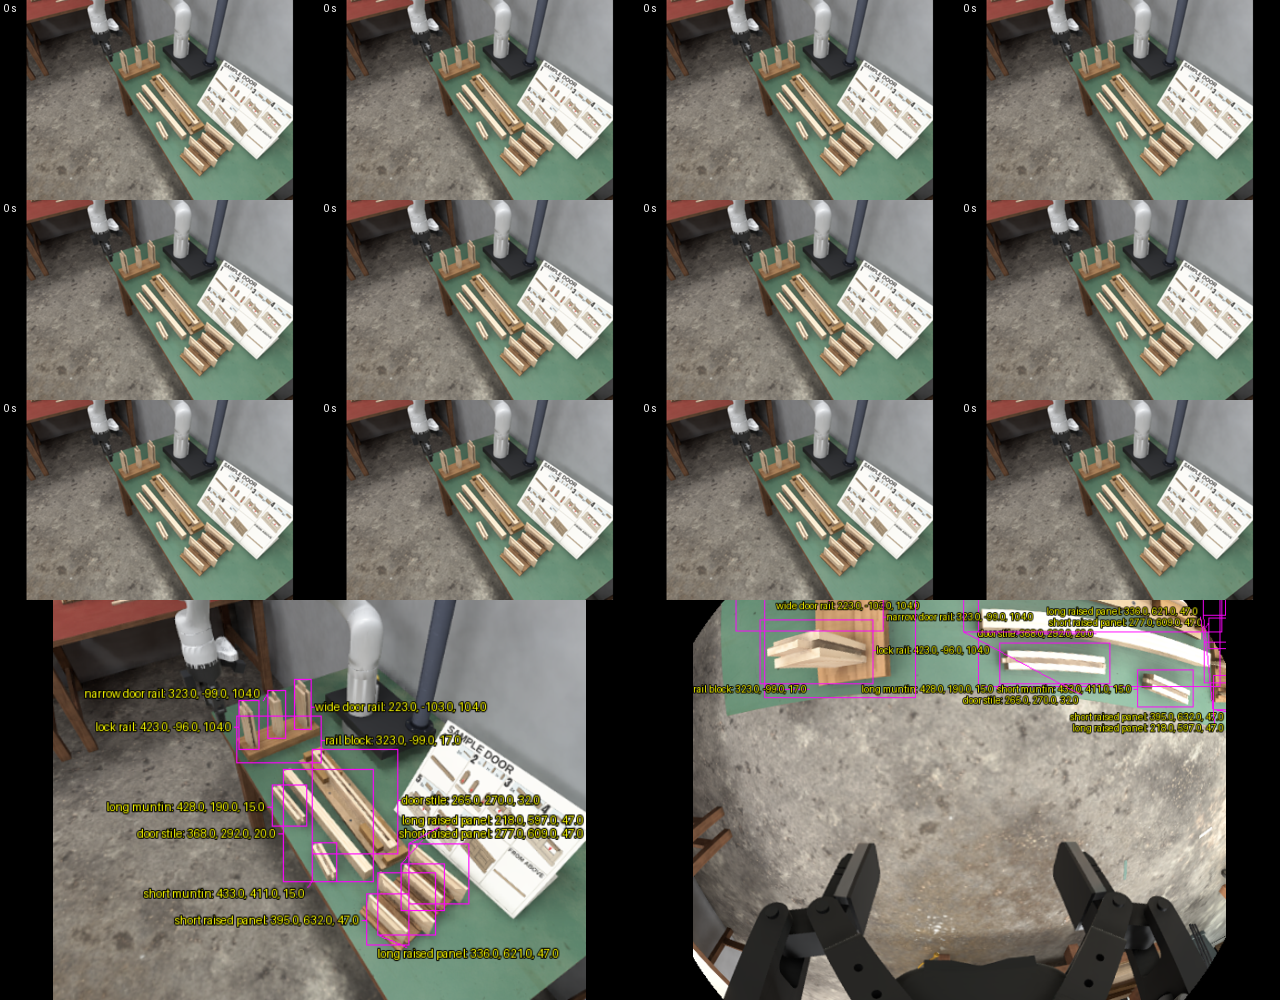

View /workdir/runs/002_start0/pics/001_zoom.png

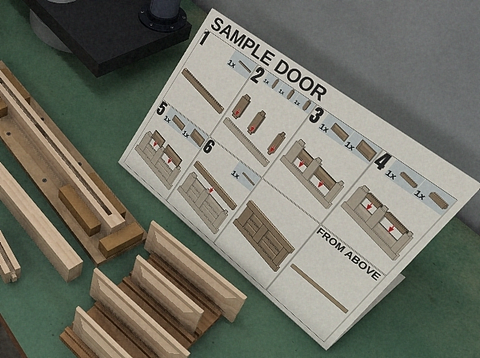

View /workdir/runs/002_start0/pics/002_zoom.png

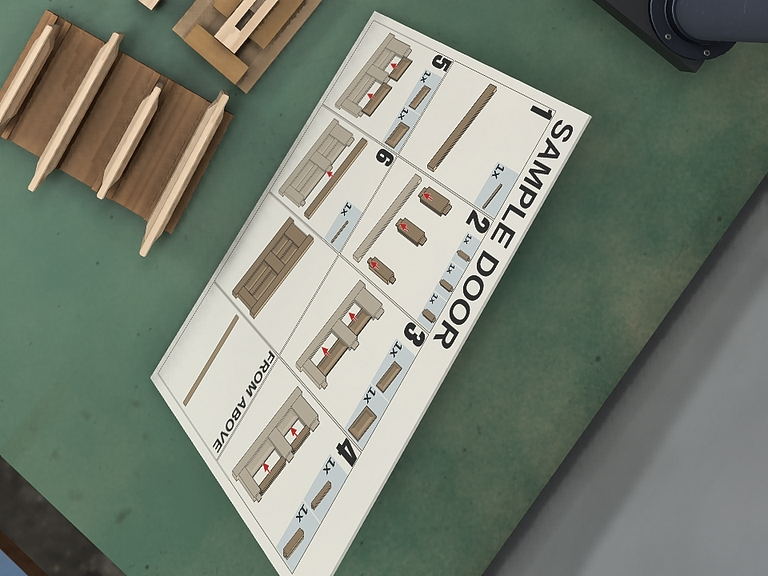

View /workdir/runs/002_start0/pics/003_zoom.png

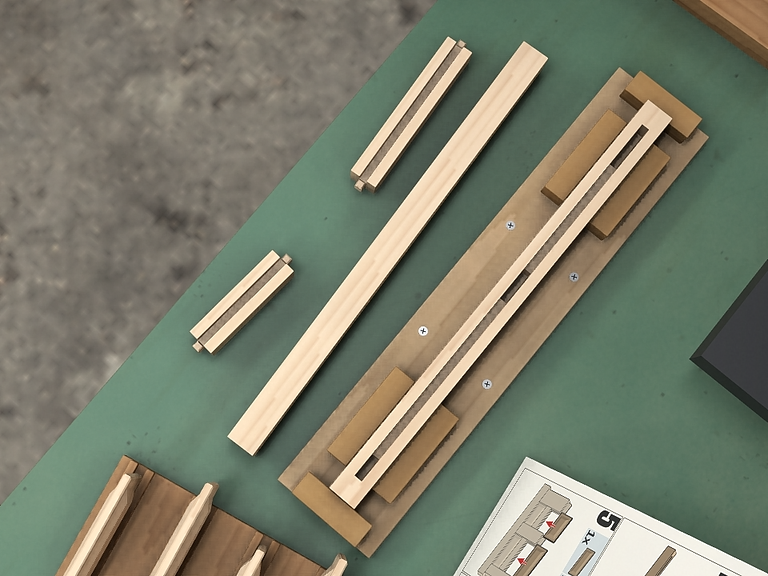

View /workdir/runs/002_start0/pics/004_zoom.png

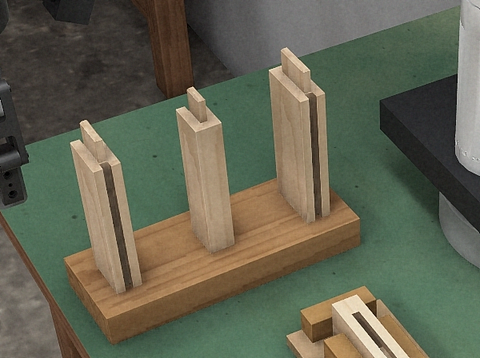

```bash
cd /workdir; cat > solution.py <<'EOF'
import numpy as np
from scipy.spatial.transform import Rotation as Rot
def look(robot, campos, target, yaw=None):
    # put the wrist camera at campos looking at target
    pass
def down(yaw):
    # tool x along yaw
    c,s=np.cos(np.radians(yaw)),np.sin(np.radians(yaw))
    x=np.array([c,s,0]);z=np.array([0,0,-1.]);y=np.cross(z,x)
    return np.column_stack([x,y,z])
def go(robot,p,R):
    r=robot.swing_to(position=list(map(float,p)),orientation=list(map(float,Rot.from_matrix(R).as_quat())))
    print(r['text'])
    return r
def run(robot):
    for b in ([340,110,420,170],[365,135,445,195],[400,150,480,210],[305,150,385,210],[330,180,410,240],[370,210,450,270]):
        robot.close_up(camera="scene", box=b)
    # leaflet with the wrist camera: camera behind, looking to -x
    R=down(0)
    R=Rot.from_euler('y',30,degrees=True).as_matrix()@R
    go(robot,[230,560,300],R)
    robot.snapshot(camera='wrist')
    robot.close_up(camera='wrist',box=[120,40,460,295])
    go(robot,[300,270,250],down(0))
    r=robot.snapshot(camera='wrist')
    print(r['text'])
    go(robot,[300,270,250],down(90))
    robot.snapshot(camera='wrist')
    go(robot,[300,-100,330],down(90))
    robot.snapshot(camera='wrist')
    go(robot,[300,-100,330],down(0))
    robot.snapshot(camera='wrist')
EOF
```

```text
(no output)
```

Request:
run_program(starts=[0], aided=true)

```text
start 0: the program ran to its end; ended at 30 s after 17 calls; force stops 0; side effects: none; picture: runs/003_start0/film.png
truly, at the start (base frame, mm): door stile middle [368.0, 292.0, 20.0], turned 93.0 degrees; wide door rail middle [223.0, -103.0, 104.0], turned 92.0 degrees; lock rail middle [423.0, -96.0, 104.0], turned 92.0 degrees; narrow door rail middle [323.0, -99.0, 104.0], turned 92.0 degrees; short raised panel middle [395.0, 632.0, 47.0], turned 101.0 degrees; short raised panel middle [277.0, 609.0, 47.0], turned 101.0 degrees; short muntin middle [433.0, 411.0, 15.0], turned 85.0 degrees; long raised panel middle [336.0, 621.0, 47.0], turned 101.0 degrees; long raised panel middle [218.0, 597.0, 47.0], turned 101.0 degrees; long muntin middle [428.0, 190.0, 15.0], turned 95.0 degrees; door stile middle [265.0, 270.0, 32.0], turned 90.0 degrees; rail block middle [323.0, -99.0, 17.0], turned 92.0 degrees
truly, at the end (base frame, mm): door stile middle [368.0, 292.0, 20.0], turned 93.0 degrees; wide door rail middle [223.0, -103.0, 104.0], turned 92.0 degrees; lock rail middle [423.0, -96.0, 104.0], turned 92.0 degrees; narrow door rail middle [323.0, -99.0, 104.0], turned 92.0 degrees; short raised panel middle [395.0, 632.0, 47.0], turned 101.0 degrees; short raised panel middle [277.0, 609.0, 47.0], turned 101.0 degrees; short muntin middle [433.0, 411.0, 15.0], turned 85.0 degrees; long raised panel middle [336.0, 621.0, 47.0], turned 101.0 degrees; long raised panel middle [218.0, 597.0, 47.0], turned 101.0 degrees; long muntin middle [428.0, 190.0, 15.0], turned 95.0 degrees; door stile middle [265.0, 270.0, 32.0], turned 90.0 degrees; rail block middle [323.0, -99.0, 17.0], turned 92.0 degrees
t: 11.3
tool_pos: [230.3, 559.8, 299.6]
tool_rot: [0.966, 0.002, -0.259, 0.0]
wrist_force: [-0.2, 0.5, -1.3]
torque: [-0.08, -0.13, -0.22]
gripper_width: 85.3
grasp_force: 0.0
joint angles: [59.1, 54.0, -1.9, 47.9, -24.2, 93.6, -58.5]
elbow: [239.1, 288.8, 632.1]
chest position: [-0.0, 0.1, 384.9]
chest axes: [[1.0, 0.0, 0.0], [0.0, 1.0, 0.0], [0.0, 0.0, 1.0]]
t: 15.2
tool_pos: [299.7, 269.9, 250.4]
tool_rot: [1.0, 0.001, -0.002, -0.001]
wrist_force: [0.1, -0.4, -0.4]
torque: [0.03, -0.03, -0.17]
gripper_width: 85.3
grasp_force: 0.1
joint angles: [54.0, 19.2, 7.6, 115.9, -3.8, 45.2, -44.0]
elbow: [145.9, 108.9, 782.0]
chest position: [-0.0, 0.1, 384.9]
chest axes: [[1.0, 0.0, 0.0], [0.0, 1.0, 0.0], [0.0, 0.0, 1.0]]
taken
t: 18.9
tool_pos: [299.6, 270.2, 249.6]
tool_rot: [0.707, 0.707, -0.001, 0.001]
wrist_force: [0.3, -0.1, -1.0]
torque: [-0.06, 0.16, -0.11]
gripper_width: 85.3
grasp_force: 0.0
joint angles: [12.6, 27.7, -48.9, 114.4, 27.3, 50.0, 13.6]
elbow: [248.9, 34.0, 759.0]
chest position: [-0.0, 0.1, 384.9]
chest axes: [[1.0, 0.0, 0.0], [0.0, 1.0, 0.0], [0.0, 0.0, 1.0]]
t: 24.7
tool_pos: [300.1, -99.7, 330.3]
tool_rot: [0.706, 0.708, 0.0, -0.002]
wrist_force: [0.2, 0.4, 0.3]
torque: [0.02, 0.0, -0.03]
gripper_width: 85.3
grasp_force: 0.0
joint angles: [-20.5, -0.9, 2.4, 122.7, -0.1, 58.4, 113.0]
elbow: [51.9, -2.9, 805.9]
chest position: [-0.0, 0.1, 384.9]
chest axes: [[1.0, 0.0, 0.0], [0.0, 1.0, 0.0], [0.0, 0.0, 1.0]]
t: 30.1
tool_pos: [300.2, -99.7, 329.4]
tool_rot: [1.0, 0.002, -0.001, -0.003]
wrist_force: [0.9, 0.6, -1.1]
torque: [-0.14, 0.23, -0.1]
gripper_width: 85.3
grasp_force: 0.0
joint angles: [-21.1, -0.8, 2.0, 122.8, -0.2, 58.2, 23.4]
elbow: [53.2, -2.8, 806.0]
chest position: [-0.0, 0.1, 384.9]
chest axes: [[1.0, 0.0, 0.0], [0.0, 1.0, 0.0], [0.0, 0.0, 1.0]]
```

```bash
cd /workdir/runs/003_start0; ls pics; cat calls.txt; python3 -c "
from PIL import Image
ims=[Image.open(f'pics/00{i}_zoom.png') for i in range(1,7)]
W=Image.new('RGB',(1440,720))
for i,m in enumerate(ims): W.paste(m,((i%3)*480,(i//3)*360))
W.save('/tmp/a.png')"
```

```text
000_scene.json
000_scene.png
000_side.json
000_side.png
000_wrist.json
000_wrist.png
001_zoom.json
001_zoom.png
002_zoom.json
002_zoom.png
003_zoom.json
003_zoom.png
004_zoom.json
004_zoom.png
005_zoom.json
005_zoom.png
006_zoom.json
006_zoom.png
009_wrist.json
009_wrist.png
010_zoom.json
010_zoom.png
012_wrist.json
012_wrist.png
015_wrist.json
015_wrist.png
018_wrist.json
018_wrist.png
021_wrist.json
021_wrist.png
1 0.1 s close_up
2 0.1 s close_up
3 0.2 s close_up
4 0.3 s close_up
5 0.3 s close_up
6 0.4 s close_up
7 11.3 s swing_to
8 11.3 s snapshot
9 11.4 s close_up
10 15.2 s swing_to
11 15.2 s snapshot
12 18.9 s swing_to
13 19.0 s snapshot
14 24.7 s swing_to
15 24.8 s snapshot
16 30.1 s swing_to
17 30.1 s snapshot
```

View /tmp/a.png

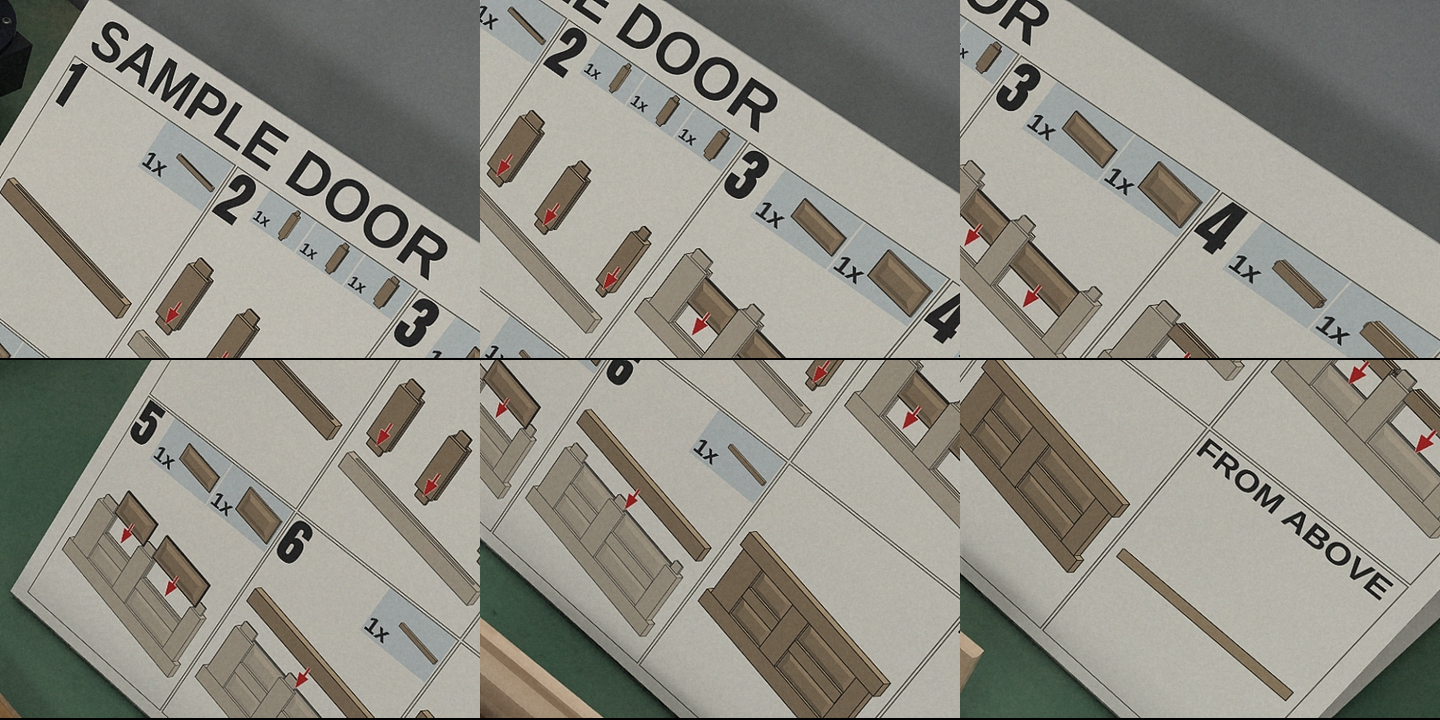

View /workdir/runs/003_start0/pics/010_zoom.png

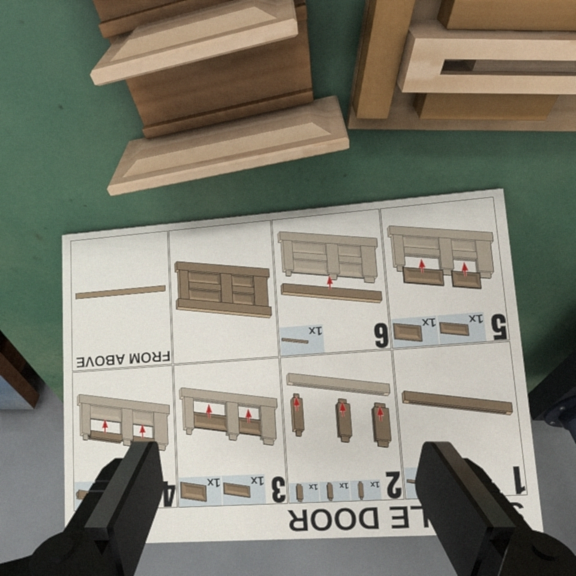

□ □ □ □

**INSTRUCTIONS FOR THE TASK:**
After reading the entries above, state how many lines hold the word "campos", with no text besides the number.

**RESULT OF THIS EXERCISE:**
2